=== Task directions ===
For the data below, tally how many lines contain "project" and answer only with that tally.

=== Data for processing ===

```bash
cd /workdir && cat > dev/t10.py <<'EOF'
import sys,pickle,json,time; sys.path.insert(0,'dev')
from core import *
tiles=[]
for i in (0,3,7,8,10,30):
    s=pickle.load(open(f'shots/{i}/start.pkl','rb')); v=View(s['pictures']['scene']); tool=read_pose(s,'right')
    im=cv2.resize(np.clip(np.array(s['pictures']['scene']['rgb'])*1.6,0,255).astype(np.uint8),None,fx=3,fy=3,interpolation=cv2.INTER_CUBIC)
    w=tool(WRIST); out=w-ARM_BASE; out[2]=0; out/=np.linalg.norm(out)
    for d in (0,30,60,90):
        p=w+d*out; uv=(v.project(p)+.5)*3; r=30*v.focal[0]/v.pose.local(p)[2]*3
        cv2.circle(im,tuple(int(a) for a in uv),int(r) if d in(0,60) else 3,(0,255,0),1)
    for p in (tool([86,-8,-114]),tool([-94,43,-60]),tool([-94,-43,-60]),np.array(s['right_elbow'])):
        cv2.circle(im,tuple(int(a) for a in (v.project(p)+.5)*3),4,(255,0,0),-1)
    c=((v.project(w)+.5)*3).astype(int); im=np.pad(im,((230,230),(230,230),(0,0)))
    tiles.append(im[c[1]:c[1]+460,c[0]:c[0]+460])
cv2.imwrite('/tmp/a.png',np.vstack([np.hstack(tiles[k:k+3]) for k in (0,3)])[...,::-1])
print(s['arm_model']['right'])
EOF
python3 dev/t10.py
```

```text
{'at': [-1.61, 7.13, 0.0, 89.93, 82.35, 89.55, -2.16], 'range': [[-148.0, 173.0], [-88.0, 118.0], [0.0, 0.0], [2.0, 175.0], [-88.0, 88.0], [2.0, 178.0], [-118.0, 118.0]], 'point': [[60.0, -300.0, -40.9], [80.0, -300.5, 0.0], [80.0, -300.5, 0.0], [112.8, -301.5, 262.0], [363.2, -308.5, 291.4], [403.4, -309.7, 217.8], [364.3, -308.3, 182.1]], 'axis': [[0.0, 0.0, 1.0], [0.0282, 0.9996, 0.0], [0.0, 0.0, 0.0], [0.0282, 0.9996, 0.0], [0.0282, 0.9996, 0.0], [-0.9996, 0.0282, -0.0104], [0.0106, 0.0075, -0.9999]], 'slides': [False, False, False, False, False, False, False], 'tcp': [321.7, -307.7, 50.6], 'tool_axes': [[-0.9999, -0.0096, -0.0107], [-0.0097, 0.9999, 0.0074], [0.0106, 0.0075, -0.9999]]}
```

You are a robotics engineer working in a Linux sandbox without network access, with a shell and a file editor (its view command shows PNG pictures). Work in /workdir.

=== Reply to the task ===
3